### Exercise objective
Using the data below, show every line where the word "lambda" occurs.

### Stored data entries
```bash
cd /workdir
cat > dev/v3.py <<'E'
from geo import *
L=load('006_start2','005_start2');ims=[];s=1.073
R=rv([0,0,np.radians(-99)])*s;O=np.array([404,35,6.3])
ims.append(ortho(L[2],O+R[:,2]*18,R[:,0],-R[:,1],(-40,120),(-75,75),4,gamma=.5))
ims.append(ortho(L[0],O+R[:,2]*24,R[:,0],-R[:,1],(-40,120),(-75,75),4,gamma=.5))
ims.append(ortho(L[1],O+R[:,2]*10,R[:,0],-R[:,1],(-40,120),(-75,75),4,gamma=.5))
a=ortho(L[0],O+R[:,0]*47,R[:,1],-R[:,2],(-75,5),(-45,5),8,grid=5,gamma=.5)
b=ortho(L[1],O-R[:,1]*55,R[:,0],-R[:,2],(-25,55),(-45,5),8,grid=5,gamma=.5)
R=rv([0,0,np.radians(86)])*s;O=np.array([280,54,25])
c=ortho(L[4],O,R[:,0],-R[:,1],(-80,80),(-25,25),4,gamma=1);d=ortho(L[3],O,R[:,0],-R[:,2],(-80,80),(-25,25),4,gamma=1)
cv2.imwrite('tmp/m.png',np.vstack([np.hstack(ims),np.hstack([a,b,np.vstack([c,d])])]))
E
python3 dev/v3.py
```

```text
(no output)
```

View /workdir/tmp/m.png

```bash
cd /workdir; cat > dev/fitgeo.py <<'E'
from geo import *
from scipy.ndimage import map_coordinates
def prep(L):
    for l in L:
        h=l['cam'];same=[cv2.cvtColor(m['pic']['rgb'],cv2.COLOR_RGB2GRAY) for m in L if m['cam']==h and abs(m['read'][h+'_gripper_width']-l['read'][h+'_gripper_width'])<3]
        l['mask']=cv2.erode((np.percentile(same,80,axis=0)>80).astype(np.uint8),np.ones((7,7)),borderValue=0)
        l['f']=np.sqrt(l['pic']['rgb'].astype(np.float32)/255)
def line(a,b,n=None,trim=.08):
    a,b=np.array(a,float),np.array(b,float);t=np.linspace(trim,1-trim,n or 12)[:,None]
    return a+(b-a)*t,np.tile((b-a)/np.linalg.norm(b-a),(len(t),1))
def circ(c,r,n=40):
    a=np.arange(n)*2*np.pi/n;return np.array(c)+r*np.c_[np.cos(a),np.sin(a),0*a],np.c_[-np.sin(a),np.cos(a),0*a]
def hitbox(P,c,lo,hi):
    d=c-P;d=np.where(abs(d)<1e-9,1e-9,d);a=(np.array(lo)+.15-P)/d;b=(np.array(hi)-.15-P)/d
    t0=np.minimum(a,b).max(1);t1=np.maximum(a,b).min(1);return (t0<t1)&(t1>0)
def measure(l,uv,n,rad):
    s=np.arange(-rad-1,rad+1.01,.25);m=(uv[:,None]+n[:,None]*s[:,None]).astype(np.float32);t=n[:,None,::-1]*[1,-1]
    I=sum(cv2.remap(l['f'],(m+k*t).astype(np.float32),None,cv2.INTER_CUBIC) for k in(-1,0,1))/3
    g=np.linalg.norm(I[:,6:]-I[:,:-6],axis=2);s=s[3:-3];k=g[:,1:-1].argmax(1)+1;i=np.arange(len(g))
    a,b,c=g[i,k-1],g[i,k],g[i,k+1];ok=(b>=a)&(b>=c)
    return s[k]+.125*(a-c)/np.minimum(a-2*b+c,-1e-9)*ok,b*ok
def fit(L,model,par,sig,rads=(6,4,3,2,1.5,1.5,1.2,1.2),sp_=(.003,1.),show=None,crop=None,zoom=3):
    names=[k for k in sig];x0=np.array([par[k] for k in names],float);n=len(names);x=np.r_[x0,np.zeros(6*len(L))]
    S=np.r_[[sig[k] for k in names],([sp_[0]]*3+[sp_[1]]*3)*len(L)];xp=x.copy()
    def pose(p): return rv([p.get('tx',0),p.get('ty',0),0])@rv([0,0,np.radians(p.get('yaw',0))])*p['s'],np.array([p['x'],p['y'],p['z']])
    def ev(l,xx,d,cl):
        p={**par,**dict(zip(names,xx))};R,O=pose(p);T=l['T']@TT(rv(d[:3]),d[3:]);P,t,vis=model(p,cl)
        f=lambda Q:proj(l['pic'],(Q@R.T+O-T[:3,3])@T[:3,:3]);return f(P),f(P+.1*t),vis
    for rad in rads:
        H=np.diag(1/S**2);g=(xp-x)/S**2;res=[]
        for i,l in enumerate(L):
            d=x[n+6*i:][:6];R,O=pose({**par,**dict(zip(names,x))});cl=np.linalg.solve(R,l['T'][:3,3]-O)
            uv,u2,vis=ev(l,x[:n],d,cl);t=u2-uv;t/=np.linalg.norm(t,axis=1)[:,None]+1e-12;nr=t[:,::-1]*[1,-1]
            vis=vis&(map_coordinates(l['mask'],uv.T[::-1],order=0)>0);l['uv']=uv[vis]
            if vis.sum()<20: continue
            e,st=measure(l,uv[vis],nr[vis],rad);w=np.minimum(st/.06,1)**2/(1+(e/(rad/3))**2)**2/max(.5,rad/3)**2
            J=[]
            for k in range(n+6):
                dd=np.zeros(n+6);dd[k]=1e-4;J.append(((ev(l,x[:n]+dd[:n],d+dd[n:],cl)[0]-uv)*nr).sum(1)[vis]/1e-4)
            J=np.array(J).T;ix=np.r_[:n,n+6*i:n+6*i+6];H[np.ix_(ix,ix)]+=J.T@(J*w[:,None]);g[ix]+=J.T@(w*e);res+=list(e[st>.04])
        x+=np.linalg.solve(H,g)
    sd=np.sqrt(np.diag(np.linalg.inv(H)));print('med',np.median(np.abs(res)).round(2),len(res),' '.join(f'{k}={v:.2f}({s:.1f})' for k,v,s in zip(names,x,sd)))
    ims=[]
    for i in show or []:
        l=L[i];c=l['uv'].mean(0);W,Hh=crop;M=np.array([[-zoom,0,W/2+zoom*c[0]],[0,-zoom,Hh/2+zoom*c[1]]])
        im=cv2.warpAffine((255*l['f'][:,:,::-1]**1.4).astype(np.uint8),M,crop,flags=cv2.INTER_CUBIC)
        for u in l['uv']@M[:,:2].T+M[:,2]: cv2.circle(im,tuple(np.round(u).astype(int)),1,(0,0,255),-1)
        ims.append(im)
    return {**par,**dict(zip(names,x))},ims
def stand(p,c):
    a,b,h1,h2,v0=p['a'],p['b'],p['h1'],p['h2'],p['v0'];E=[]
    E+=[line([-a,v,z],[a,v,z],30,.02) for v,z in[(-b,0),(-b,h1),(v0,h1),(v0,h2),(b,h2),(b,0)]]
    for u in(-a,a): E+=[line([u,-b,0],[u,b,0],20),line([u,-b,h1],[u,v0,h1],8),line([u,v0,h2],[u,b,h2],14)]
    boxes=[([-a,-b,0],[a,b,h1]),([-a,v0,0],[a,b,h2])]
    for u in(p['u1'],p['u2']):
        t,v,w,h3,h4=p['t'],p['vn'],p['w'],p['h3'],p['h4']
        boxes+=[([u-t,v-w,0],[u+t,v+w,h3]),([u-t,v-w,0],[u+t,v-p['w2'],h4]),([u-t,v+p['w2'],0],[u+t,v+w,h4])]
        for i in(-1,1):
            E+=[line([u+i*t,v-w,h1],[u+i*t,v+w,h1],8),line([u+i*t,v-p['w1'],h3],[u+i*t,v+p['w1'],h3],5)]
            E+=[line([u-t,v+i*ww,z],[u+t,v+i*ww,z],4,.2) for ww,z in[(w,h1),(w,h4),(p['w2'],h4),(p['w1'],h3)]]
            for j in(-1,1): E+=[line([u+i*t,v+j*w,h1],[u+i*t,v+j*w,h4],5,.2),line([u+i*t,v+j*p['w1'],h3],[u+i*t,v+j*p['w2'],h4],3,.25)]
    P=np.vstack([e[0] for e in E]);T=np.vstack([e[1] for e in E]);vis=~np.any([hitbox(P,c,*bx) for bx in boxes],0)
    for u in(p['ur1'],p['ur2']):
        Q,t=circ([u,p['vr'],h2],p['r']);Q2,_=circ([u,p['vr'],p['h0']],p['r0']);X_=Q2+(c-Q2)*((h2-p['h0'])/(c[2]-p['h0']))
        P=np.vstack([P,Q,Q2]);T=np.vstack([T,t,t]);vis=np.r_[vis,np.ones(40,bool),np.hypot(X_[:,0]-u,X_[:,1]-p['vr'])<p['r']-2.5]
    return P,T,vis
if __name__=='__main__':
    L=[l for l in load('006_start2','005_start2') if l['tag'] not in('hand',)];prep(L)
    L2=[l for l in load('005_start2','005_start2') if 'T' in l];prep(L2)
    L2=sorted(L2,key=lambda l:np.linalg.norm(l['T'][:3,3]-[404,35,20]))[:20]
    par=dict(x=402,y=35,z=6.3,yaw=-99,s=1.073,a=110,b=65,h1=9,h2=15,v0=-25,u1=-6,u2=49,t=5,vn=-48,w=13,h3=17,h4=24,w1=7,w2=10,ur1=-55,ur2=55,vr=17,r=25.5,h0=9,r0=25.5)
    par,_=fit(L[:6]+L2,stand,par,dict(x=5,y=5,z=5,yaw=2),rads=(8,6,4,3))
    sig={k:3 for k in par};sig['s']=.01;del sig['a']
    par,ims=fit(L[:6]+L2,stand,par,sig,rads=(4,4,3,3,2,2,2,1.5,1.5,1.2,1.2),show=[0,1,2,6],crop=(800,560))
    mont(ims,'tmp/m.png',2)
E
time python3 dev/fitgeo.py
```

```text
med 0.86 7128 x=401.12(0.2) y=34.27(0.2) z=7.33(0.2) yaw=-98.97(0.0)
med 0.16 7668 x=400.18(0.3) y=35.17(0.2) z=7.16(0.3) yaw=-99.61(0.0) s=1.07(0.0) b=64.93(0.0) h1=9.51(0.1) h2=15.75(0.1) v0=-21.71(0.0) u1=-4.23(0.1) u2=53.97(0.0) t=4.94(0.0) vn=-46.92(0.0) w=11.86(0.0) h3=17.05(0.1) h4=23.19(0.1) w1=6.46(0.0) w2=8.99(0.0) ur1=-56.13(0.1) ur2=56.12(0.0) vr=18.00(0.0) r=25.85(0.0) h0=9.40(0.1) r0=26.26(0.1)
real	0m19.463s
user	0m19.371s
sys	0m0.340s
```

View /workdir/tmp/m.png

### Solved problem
        f=lambda Q:proj(l['pic'],(Q@R.T+O-T[:3,3])@T[:3,:3]);return f(P),f(P+.1*t),vis
    L2=sorted(L2,key=lambda l:np.linalg.norm(l['T'][:3,3]-[404,35,20]))[:20]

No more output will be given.